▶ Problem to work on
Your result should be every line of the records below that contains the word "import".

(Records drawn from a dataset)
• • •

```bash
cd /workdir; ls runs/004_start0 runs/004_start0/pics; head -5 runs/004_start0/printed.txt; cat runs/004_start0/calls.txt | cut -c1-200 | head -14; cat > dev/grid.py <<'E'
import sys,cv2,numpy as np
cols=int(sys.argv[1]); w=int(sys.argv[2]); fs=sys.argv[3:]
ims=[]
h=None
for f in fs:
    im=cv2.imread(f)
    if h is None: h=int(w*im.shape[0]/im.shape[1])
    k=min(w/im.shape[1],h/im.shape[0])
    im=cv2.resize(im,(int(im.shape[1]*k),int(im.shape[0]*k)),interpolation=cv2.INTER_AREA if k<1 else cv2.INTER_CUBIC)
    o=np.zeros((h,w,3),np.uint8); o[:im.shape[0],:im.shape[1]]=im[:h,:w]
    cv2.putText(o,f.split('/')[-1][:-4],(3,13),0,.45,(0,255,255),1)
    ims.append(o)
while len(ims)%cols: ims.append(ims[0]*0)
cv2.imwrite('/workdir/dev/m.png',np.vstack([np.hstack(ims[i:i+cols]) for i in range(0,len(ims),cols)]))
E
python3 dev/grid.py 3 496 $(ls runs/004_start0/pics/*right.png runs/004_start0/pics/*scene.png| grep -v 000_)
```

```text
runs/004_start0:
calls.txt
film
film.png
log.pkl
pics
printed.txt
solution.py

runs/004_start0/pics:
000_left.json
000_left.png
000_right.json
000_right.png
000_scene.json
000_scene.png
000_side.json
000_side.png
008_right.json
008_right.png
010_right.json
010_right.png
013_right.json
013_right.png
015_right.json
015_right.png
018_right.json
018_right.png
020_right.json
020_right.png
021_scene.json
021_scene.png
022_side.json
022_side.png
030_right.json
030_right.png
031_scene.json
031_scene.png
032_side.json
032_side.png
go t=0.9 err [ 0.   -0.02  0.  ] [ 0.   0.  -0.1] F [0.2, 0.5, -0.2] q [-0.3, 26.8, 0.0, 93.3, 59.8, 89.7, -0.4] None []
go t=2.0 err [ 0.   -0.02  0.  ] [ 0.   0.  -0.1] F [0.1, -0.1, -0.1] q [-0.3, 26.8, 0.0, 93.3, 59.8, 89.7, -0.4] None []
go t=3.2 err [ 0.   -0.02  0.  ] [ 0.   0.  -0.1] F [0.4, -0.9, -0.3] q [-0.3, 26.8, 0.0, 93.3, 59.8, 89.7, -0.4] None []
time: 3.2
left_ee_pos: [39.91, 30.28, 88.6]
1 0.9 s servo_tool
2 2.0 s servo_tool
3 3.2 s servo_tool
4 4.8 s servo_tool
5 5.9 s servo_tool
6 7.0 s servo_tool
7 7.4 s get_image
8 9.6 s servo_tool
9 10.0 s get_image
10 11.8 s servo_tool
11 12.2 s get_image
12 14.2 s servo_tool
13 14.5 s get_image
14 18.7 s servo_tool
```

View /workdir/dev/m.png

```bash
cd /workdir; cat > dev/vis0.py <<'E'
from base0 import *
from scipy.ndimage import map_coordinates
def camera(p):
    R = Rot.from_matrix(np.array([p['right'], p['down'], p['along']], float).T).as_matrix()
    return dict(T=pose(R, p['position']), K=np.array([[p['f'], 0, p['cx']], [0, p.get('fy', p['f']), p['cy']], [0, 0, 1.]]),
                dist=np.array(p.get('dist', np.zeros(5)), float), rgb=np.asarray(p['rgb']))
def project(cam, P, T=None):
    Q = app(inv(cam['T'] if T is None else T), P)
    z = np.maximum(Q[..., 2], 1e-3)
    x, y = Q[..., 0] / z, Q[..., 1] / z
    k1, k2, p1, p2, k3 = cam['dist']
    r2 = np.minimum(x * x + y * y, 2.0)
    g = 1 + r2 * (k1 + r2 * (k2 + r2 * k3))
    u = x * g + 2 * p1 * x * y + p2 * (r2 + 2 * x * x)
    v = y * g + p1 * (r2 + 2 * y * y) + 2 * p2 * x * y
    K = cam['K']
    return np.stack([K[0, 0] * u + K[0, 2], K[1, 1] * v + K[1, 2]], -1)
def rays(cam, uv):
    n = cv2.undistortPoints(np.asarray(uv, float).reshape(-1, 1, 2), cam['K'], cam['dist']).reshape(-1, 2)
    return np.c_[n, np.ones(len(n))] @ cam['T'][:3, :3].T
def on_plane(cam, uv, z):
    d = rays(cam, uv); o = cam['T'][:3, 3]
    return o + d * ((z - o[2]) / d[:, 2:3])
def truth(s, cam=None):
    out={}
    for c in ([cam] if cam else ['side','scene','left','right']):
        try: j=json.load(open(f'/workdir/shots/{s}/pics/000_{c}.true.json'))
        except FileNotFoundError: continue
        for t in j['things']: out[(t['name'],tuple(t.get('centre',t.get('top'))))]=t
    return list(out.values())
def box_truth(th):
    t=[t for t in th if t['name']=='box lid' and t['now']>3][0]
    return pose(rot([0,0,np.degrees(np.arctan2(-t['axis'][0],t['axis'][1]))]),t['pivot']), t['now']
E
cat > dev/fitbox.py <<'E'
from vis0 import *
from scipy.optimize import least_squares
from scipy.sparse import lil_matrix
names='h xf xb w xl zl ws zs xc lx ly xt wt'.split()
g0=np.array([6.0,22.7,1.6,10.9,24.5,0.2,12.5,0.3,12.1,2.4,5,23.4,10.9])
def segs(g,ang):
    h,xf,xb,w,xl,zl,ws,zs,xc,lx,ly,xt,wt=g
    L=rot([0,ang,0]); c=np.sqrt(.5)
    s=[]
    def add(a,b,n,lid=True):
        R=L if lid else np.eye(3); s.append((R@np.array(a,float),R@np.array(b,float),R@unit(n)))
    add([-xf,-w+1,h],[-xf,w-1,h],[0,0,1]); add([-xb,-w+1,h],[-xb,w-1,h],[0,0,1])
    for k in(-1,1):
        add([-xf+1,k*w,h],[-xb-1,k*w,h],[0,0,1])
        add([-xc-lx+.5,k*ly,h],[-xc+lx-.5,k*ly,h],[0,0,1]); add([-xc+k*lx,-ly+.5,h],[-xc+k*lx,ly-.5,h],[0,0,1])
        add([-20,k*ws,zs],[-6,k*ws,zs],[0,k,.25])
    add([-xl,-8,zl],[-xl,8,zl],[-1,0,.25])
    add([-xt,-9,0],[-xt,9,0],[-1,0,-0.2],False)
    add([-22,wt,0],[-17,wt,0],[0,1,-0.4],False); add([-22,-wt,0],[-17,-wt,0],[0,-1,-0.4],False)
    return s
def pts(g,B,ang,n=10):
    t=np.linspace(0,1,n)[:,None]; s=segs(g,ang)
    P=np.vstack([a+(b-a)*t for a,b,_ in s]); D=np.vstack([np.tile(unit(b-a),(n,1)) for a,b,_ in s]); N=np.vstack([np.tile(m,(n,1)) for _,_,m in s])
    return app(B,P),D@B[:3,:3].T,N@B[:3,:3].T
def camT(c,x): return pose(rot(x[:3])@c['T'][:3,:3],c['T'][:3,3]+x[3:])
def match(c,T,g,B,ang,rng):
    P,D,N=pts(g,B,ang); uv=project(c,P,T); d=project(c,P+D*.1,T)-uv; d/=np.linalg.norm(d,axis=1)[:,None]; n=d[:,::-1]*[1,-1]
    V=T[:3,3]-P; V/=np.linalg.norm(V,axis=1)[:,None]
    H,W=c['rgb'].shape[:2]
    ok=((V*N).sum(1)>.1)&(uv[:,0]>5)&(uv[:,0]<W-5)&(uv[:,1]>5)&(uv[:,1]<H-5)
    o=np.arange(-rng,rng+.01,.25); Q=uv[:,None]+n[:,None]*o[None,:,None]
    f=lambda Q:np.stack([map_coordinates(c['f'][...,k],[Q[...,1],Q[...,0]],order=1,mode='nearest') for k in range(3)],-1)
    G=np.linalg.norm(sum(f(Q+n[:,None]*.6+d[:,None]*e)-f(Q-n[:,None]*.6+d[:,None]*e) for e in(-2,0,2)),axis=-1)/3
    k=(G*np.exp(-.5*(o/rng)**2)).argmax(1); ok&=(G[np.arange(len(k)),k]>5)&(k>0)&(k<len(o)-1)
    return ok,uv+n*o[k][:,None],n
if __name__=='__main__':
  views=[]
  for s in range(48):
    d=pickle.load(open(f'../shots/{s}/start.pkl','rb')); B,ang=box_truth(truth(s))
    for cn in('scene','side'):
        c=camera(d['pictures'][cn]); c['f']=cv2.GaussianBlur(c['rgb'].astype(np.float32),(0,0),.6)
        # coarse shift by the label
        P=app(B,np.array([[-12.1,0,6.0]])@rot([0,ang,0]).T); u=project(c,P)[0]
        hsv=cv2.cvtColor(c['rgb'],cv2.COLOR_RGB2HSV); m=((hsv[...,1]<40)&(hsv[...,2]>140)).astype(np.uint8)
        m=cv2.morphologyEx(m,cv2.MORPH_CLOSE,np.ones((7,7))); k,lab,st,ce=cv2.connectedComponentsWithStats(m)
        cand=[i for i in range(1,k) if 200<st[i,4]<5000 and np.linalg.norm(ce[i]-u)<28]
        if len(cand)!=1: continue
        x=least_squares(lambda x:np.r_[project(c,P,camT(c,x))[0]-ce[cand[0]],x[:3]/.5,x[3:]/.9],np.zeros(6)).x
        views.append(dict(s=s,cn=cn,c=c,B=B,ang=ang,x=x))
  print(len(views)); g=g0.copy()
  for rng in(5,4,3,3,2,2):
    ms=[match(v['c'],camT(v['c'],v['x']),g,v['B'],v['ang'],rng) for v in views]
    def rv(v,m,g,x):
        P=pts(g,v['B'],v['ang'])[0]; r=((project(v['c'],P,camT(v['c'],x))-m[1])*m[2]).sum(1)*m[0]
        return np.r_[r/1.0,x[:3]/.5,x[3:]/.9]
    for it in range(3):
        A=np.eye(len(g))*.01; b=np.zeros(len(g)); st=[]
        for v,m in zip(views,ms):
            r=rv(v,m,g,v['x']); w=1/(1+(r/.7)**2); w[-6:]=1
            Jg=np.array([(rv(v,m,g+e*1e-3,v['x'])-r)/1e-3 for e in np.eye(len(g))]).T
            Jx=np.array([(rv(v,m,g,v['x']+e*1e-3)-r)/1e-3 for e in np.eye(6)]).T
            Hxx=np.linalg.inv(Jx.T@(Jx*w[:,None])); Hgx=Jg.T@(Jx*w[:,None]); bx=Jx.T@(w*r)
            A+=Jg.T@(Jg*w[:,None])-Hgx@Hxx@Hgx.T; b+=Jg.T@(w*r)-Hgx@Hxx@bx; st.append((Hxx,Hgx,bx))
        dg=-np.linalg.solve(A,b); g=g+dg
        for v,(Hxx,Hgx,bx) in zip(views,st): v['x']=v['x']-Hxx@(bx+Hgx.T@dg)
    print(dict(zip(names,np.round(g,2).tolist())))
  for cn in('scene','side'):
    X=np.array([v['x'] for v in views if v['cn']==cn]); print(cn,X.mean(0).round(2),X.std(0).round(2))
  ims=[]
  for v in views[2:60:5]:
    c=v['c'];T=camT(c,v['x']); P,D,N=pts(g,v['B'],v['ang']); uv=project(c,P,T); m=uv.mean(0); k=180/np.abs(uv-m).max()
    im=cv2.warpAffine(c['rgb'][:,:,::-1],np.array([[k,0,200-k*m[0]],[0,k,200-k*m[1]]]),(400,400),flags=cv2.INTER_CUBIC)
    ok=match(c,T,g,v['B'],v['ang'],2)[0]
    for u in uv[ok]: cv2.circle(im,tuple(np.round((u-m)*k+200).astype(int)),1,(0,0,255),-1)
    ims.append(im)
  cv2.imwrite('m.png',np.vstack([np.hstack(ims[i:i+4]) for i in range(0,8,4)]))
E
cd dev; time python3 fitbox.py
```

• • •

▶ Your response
import sys,cv2,numpy as np
from base0 import *
from scipy.ndimage import map_coordinates
from vis0 import *
from scipy.optimize import least_squares
from scipy.sparse import lil_matrix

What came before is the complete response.